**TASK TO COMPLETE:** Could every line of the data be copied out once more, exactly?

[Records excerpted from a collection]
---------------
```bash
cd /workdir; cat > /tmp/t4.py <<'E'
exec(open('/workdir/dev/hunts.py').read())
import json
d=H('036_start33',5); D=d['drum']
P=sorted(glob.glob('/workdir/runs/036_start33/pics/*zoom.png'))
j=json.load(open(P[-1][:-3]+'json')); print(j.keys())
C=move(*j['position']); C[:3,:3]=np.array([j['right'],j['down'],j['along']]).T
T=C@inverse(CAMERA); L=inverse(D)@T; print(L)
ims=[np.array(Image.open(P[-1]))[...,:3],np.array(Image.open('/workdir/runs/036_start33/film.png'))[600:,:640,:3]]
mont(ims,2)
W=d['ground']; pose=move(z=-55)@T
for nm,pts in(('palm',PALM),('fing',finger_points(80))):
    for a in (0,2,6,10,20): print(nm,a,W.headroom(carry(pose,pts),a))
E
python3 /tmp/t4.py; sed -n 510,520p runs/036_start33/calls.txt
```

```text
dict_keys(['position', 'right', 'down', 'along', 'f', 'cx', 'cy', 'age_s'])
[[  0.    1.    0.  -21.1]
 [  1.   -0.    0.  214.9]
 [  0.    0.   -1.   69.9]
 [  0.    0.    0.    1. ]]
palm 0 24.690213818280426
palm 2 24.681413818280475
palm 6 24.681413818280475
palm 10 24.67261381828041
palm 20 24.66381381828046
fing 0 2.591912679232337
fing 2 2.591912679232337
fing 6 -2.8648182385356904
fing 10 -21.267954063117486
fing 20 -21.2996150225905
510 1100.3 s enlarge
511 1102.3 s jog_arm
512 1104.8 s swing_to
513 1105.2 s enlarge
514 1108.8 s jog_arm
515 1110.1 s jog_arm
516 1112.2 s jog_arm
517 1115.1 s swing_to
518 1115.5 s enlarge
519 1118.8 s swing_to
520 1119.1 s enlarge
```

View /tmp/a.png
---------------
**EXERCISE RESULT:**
```bash
cd /workdir; cat > /tmp/t4.py <<'E'
exec(open('/workdir/dev/hunts.py').read())
import json
d=H('036_start33',5); D=d['drum']
P=sorted(glob.glob('/workdir/runs/036_start33/pics/*zoom.png'))
j=json.load(open(P[-1][:-3]+'json')); print(j.keys())
C=move(*j['position']); C[:3,:3]=np.array([j['right'],j['down'],j['along']]).T
T=C@inverse(CAMERA); L=inverse(D)@T; print(L)
ims=[np.array(Image.open(P[-1]))[...,:3],np.array(Image.open('/workdir/runs/036_start33/film.png'))[600:,:640,:3]]
mont(ims,2)
W=d['ground']; pose=move(z=-55)@T
for nm,pts in(('palm',PALM),('fing',finger_points(80))):
    for a in (0,2,6,10,20): print(nm,a,W.headroom(carry(pose,pts),a))
E
python3 /tmp/t4.py; sed -n 510,520p runs/036_start33/calls.txt
```

```text
dict_keys(['position', 'right', 'down', 'along', 'f', 'cx', 'cy', 'age_s'])
[[  0.    1.    0.  -21.1]
 [  1.   -0.    0.  214.9]
 [  0.    0.   -1.   69.9]
 [  0.    0.    0.    1. ]]
palm 0 24.690213818280426
palm 2 24.681413818280475
palm 6 24.681413818280475
palm 10 24.67261381828041
palm 20 24.66381381828046
fing 0 2.591912679232337
fing 2 2.591912679232337
fing 6 -2.8648182385356904
fing 10 -21.267954063117486
fing 20 -21.2996150225905
510 1100.3 s enlarge
511 1102.3 s jog_arm
512 1104.8 s swing_to
513 1105.2 s enlarge
514 1108.8 s jog_arm
515 1110.1 s jog_arm
516 1112.2 s jog_arm
517 1115.1 s swing_to
518 1115.5 s enlarge
519 1118.8 s swing_to
520 1119.1 s enlarge
```

View /tmp/a.png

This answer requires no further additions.